Hrmm… Well, if the AI is computable, it can only ever arrive at computable hypotheses, so we can enumerate them with any complete program specification language. I feel like I want to say that anything that isn’t computable, doesn’t matter. What I mean is, if the AI encounters something that is truly outside of its computable hypothesis space, then there’s nothing it can do about it. For concreteness:
TL;DR for paragraph below: our FAI encounters an Orb, which seems to randomly display red or green, and which our FAI really really wants to model accurately.
However, try as it might, our poor computable AI cannot do even an epsilon better than random in predicting the Orb. This is because the Orb is not computable. My point is that this is not distinguishable from a problem that the AI just can’t solve given its current resources. If the prediction problem is really hard, but nevertheless the AI can gain useful information about how the aliens will behave… then either the AI is modelling the alien species, plus a Truly Random variable (in the classical statistics sense) for the Orb, or the AI can do better than random at predicting the Orb.

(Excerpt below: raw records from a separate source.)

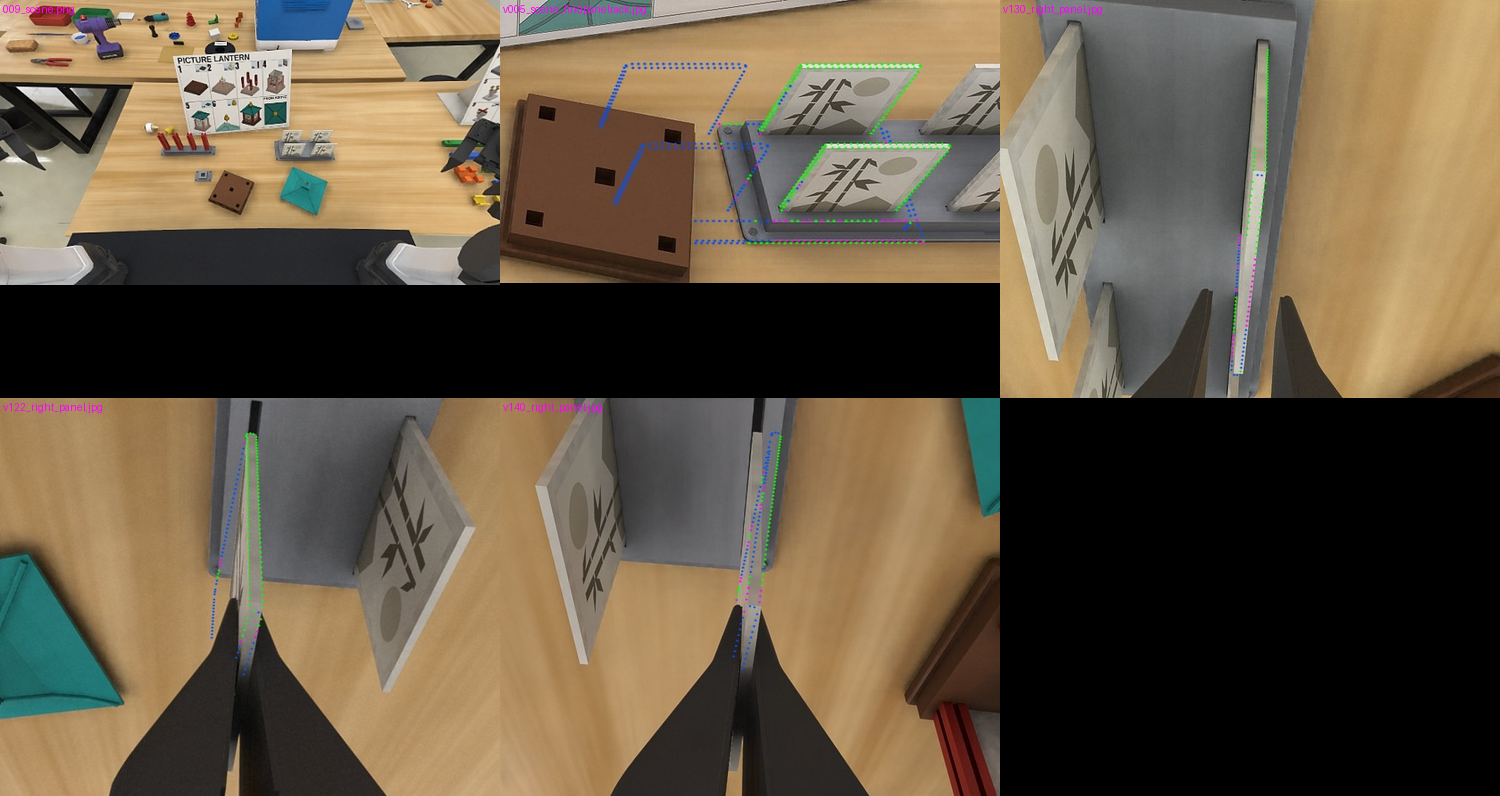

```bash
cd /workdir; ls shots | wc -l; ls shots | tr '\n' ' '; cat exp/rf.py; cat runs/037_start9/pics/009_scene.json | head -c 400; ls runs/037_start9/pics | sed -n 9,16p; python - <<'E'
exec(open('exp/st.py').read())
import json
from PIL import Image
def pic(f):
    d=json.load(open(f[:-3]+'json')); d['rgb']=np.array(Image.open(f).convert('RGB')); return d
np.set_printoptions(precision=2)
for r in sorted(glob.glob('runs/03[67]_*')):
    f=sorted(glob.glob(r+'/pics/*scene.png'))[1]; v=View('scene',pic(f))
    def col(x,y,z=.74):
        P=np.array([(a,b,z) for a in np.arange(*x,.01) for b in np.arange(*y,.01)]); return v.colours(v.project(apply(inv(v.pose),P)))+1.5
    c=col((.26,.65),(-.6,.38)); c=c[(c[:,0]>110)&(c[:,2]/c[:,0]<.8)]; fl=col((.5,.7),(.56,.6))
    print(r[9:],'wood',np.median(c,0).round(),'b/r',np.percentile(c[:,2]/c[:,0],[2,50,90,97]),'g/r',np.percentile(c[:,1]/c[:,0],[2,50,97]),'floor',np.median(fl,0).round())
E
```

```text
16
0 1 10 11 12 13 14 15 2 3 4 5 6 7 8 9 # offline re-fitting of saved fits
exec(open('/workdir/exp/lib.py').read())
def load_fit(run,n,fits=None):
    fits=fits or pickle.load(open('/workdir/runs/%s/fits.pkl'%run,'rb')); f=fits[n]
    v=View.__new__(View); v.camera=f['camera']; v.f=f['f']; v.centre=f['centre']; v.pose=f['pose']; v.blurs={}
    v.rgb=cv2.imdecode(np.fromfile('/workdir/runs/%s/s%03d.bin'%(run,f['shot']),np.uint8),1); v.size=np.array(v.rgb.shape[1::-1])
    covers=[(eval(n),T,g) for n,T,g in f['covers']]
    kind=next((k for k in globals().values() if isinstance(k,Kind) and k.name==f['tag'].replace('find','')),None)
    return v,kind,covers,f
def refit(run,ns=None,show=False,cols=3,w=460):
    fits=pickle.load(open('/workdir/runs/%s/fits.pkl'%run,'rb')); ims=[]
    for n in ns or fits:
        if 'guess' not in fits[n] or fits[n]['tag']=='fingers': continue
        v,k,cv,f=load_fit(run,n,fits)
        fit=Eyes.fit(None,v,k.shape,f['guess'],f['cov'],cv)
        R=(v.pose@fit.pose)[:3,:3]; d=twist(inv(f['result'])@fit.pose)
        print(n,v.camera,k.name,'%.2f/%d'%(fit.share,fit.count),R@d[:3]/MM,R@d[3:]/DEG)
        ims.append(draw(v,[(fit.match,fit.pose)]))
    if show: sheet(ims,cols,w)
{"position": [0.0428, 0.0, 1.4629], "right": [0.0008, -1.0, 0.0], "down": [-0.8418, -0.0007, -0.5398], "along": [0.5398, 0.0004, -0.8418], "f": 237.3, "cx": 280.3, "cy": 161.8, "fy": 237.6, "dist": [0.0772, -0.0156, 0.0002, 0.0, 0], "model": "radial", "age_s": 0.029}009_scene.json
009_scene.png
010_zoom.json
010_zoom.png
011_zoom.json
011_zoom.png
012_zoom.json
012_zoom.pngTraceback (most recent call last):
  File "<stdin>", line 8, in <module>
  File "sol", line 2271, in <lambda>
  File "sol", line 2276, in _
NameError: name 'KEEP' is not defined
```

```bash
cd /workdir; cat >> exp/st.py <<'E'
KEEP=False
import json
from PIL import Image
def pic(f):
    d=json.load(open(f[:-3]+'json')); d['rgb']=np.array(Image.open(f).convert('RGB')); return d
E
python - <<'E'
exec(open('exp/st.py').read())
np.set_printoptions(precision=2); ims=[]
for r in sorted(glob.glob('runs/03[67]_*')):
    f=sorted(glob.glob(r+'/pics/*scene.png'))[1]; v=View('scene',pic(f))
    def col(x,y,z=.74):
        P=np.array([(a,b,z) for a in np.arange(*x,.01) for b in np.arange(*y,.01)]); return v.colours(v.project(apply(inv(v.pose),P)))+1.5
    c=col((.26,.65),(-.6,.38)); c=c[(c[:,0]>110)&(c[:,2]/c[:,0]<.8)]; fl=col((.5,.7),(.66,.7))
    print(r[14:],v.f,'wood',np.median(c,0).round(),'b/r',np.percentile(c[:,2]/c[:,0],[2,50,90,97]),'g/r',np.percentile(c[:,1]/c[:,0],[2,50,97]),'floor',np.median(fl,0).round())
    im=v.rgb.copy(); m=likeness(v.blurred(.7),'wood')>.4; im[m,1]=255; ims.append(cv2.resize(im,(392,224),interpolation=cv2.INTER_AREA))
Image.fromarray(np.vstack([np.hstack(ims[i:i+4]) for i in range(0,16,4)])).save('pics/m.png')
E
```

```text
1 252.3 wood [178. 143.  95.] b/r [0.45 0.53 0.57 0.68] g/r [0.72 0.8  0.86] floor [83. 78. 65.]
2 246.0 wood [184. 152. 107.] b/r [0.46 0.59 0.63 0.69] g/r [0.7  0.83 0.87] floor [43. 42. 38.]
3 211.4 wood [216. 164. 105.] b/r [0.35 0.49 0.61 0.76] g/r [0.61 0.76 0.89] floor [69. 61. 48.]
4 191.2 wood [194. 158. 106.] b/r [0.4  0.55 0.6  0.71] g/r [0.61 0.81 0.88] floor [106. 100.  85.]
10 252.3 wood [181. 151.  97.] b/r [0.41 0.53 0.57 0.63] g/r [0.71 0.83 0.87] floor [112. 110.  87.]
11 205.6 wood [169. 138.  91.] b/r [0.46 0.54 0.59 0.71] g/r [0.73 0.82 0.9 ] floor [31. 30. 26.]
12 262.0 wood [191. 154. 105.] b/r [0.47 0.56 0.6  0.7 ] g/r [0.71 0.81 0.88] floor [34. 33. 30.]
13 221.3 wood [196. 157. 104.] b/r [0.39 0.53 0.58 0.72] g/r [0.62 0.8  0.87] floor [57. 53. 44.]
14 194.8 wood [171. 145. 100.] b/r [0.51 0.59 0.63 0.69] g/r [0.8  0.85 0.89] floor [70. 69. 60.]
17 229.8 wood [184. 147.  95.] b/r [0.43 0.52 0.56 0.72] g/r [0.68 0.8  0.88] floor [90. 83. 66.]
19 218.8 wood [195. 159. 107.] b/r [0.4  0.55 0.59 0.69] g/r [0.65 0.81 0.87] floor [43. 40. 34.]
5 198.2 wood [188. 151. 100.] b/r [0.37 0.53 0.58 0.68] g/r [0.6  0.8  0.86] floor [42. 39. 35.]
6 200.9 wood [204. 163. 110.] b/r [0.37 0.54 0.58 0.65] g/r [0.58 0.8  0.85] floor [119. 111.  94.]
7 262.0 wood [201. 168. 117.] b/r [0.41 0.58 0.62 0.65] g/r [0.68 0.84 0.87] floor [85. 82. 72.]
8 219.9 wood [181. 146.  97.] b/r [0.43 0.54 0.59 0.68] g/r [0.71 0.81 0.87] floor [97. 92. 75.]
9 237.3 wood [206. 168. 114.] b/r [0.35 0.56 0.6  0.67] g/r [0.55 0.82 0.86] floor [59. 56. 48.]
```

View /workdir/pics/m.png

Therefore, if our AI ever encountered something Truly Random or otherwise Really Weird (that is, something that is coherent in whatever way it has to be in order to be real, but not computable), then the AI would not and could not do better than it would by just reacting as though it was a problem too hard to solve, and modelling it as a random variable. For things that seemed random or weird but that were actually computable, the AI would naturally (if we’ve done our job) become smart enough or think long enough to solve the problem, or at least work around it. For things that were really truly unpredictable by a computable hypothesis, the same thing would happen. It’s just a special case where the AI never gets around to solving it.
Declaring uncomputable things irrelevant hopefully isn’t too crippling in practice; the universe looks computable, Time Turners can maybe be brute-forced, etc. Now, that doesn’t really answer the question. What do we do about uncomputable universes? Again, nothing… except if there is a chance of hypercomputation. But even if an AI is trying to somehow harness a hypercomputation to do better than chance at dealing with an uncomputable facet of reality, it still has to do figure out how to do the harnessing using its current computable hypotheses and the rest of its computable self.
In other words, hypercomputation isn’t a special case. It’s still a part of reality that correlates in some way with another part of reality (right? I’m, like, totally out of my depth here, but as long as we’re speculating...). The AI can notice and use this, while still only working from computable hypotheses. It should do this naturally, even operating under computable hypotheses, if it sees some way of expanding its (hyper)computational abilities.
TL;DR: whether or not the universe is computable, the AI can’t do better than computable hypotheses. The differences between reality and the best hypotheses that the AI can muster will be unavoidable, since the AI is computable. It can harness hypercomputation, but it still does so working from its computable hypotheses. Unless we program an uncomputable AI. Are you trying to ask how the AI should write an uncomputable extension of itself if it encounters hypercomputation?